"Salah satu fokusnya pada pemenuhan hak perempuan. Di UU itu dijamin soal kekerasan seksual, eksploitasi, sampai kesehatan reproduksi. Kadang ada perempuan penyandang disabilitas yang mengalami strerilisasi paksa," kata Ketua Sub Komisi Pengembangan Sistem Pemulihan Komnas Perempuan Indriyati Suparno, di Yogyakarta, Kamis (2/6/2016).
Indriyati menerangkan UU Penyandang Disabilitas tersebut menjamin hak hidup dari para penyandang diabilitas, seperti menikah dan memiliki anak. Menurutnya, aturan itu harus menjadi jalan memotong pelanggaran hak penyandang disabilitas yang selama ini terjadi.
Bagaimana tanggapan anda mengenai artikel ini?

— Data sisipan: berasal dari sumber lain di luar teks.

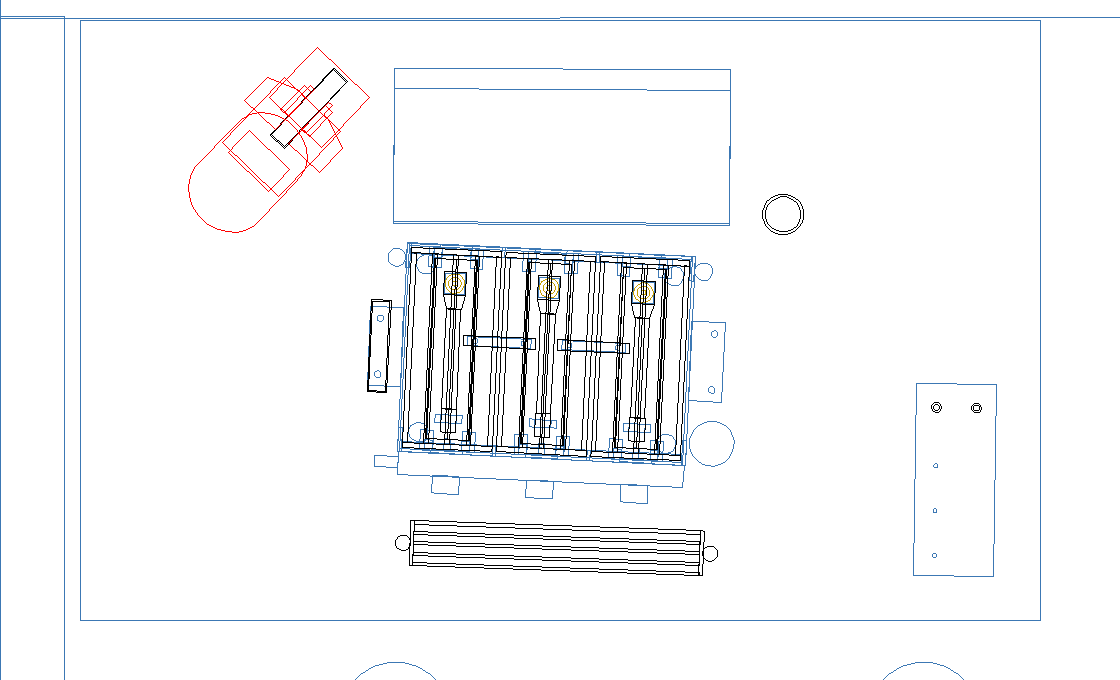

Dalam mengimplementasikan UU itu, ia menilai pemerintah harus memilih aspek yang mendesak dan strategis. Misalnya, dalam hal peradilan.
"Hukum acara kita tidak banyak mengakomodasi disabilitas, baik sebagai korban atau pelaku. Peradilan masih netral gender maupun disabilitas," kata dia.
Selain peradilan, hal lain yang mendesak bagi penyandang disabilitas yakni hak kesehatan. Menurutnya, pelayanan kesehatan yang selama ini sudah berjalan belum memberikan pelayanan khusus bagi penyandang disabilitas, baik itu secara akses maupun pelayanan.
Ia menambahkan, aplikasi aturan itu memang masih menghadapi tantangan besar. Salah satu tantangan beratnya, membangun prespektif publik terhadap disabilitas.
Salah satu instansi yang berkewajiban memenuhinya adalah institusi pendidikan. Selain pemahaman, institusi tersebut juga harus memiliki akomodasi layak bagi disabilitas serta memiliki unit pelayanan.
"Ini memang enggak gampang secara kebijakan, sumber daya, dan operasionalisasinya. Tidak banyak yang tertarik dan memiliki pemahaman terhadap disabilitas, apalagi disabilitas bagi perempuan dan anak," pungkasnya.